Tuesday, March 27, 2012
Thursday, March 22, 2012
Rachel Colbert, STLE Student Member
How did you first decide to attend the STLE Annual Meeting? I got involved in STLE initially through my advisor. He highly encouraged everyone working in the laboratory to attend STLE. The first meeting I attended I presented a poster, but since then have participated in both the podium and poster presentations.
What were your expectations prior to attending that first meeting? I was not sure what to expect for my first meeting other than being excited for the Berries and Cream Social.
What did you think of the poster competition? Are you presenting this year? I think that the student poster competition is a great way to start to get involved in the meeting. The years I have participated, I have found it to be a way to network with both professionals who were also interested in my research as well as the other student presenters around me. I have been able to make contacts and friends across the country and world. I also found that the poster presentations are a little more informal than the talks which has provided me a chance to have in depth conversations with people about my work which to some extent has helped shape my research and provided me with job/internship opportunities.
What did you think of the Student/Young Professional networking event? It was quite fun last year. There was not a huge turn out, but everyone who did attend had a great time. It's yet another way to network in the field but in a more informal setting.
STLE Note: This year's event promises to be even better! We will have key STLE members - including incoming President Jerry Byers, Young Tribologist Committee members, young professionals and students. It will be a great mix of people leading to great discussions and contacts you can utilize after the meeting. Click here for more details - it will happen on Tuesday, May 8, from 7:30-10:30 at Flamingo Bowl. Share this information with your colleagues and encourage them to attend (with an RSVP of course!).
Do you have any advice for those presenting this year? Practice, but don't memorize. Knowing the presentation in and out and presenting in front of my lab mates has helped get me ready for questions as well as know that when my nerves kick in I will still have a general idea of what I want to say.

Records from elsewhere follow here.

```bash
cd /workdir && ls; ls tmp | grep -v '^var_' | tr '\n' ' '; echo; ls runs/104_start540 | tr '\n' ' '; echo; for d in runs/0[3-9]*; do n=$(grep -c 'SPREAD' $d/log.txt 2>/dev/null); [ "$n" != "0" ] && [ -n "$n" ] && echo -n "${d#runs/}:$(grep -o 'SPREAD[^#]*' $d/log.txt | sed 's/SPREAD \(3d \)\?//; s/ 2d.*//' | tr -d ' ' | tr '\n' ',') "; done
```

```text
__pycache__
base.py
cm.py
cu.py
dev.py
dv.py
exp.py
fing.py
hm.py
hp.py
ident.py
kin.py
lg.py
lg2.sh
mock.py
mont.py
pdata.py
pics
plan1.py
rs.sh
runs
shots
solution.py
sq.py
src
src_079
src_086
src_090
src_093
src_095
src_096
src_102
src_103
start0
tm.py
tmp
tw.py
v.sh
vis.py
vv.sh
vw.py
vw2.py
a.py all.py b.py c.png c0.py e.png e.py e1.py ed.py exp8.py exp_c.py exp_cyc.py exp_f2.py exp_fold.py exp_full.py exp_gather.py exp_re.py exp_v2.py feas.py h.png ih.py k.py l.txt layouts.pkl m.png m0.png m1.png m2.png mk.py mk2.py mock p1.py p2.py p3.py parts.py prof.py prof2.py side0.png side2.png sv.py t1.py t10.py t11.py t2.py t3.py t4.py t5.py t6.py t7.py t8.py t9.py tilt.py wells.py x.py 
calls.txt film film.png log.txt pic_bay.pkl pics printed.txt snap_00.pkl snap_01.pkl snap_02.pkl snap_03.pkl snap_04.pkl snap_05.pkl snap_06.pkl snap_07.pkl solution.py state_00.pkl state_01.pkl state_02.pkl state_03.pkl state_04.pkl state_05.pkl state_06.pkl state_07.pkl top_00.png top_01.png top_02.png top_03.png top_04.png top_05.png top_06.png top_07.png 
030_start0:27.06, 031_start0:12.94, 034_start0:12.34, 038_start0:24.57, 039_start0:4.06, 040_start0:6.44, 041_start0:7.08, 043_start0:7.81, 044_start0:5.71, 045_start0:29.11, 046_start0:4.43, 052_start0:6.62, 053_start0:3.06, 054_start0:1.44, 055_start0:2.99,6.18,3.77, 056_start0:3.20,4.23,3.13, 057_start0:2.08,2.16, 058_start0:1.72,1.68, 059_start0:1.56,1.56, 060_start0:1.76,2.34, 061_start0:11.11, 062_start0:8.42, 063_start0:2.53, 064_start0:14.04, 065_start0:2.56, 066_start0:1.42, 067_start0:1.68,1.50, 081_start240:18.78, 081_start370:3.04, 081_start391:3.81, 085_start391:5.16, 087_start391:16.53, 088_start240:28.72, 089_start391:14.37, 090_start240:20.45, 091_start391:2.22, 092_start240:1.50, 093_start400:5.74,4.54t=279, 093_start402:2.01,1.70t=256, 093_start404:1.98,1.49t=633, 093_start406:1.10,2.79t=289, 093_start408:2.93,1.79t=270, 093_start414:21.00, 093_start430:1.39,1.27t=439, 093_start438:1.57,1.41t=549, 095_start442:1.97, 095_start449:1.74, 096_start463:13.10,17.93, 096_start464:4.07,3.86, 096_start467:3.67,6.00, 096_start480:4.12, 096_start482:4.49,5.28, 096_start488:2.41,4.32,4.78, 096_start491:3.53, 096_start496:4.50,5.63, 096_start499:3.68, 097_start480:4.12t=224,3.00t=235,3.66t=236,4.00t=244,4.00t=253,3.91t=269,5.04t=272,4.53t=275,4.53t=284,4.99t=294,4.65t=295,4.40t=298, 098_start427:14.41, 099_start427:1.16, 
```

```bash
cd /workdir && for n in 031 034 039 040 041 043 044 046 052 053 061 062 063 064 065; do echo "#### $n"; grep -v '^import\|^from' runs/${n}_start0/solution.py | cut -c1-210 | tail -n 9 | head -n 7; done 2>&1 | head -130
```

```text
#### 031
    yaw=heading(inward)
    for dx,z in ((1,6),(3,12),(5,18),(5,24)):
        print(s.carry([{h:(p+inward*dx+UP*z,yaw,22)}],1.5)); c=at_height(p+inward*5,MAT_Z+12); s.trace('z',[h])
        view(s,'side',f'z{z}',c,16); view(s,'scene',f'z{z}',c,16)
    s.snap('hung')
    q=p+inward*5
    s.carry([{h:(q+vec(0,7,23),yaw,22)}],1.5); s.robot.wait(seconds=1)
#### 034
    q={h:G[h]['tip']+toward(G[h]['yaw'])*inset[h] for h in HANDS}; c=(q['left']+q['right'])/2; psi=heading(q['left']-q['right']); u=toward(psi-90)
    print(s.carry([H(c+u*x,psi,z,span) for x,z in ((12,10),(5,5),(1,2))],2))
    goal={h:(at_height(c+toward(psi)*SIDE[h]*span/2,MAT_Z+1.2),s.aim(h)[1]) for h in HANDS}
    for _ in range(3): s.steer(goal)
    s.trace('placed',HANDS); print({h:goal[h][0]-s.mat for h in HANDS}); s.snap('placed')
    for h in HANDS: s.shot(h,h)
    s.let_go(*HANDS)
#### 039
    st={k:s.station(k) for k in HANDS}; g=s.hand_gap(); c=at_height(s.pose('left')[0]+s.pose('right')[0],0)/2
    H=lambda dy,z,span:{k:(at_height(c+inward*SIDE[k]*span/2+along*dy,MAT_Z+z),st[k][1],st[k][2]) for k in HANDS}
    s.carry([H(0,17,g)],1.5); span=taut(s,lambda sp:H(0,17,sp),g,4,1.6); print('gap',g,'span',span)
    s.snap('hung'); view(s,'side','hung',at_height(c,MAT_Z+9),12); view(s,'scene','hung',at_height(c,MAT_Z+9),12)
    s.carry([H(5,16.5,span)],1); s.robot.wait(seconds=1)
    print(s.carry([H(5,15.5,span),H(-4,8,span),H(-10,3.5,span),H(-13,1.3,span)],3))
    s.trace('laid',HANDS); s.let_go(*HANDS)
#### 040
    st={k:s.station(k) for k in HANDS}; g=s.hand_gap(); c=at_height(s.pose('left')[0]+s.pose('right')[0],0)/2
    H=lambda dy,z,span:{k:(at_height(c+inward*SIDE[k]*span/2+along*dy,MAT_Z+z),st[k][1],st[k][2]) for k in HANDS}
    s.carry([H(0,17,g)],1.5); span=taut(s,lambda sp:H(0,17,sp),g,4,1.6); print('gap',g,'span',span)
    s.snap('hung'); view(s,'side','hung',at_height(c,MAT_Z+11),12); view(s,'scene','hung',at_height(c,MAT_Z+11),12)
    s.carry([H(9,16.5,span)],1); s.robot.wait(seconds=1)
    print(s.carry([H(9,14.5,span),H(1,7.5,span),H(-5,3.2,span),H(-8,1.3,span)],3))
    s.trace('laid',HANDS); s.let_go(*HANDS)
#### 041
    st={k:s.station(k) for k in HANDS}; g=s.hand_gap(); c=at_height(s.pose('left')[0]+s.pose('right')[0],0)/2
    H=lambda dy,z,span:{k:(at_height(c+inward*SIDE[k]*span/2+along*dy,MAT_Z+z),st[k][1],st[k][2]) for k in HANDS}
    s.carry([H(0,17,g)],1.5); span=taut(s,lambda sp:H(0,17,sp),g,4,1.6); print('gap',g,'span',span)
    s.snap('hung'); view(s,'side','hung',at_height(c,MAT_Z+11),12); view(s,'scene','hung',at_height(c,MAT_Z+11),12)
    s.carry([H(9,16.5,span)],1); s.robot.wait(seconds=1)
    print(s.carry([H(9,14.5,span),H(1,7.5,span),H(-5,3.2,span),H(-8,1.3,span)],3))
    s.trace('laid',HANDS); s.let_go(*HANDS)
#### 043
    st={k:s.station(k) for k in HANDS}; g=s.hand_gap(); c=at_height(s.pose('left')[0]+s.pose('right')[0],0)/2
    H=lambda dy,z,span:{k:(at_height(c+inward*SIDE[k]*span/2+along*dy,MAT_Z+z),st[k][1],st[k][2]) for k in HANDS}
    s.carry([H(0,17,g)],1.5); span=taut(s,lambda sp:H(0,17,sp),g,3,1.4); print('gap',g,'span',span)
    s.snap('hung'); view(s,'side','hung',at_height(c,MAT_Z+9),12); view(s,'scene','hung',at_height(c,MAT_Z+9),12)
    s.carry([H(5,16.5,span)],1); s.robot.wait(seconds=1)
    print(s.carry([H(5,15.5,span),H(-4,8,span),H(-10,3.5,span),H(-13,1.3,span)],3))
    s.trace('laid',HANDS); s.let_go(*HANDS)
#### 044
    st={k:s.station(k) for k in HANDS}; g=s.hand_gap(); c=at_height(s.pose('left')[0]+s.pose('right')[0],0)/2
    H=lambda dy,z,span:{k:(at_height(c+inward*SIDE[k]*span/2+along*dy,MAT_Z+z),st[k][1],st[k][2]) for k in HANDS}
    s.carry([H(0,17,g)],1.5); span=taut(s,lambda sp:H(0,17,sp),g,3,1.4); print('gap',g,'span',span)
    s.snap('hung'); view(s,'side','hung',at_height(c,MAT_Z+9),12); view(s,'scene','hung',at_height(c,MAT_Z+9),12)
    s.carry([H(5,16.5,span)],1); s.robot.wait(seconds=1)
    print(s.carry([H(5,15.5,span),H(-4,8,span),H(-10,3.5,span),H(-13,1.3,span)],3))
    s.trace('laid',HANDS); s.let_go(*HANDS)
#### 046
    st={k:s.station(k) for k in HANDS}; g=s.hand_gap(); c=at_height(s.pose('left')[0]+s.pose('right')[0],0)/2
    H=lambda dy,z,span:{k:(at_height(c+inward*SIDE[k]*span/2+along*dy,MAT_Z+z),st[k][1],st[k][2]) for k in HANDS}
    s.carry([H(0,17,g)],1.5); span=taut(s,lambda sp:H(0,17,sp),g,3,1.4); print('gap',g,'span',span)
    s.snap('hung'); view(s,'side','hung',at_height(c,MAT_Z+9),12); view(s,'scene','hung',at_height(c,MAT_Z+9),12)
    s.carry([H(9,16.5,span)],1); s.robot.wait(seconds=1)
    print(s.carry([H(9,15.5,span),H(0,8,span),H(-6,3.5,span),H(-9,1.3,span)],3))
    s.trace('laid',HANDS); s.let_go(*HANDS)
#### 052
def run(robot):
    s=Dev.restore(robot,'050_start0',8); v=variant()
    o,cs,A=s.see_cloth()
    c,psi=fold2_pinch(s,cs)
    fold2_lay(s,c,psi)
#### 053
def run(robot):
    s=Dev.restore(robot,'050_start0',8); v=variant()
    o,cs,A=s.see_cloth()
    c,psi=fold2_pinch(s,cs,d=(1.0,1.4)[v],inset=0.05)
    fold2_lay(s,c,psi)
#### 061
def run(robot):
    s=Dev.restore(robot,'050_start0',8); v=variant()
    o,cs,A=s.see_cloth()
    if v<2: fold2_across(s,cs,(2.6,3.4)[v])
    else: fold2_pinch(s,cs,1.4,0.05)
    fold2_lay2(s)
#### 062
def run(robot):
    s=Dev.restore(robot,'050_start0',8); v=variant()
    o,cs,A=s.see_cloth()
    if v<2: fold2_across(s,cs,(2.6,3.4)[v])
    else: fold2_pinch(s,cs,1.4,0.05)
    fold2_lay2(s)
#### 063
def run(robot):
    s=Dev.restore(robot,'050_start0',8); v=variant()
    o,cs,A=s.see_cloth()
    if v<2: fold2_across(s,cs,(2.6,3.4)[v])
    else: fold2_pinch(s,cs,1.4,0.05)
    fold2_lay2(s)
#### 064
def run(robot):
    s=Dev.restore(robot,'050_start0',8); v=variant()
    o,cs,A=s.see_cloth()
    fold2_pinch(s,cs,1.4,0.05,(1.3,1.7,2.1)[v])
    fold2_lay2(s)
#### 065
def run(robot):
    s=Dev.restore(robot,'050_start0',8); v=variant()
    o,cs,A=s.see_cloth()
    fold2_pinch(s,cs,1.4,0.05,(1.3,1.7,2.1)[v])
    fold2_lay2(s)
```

What recommendations do you have for a first time attendee (things to do or see, people to meet, etc.)? Attend the welcome reception and any other social events, but when you do make sure to converse with people outside of your lab or normal social group. It's a great way to make professional contacts in the field. Also make sure to bring business cards. It's the easiest way to exchange information. When you receive someone's business card, write on the back how you met them and what you discussed so you will remember by the time you get back home. Try and plan out what talks you would like to attend in advance, but be flexible with your schedule. My last recommendation is when attending talks, attempt to come up with at least one thoughtful question to ask the presenter. Even if you are too nervous to ask during the session, you can ask them during the next break. This provides an ice breaker and a way to meet some of the top researchers in the field.
David Burris, STLE Member, University of Delaware
How did you first decide to attend the meeting? I had done undergraduate research and the work was accepted for a podium presentation.
What were your first impressions? I remember being impressed by the variety of research present at the annual meeting. The type of work that we were doing in the lab was only a very small fraction of the breadth of work by the community.
What was the top thing you took away from the meeting? As an undergraduate, the top thing to me was traveling (via van) from Florida to NYC. I had never been to NY and this was quite an experience for me. However, I remember being inspired and getting a lot of new ideas about the directions my research would take. Since this first meeting, the number one take away from this meeting is re-invigoration and inspiration for new studies.
What would you say to convince others to go? This is by far the best, most efficient way to learn about the current standing and future directions of tribology research. It is an essential yearly trip for the aspiring researcher.
Now that you’ve attended a few meetings, what makes you come back every year? Going to the annual meeting really helps me stay current, identify emerging trends, and choose my paths forward in different areas of research I am involved in.
How do you meet new people? What if you don't know anyone at the meeting? Asking someone a thoughtful question about their research presentation or abstract is an excellent way to break the ice of a cold introduction.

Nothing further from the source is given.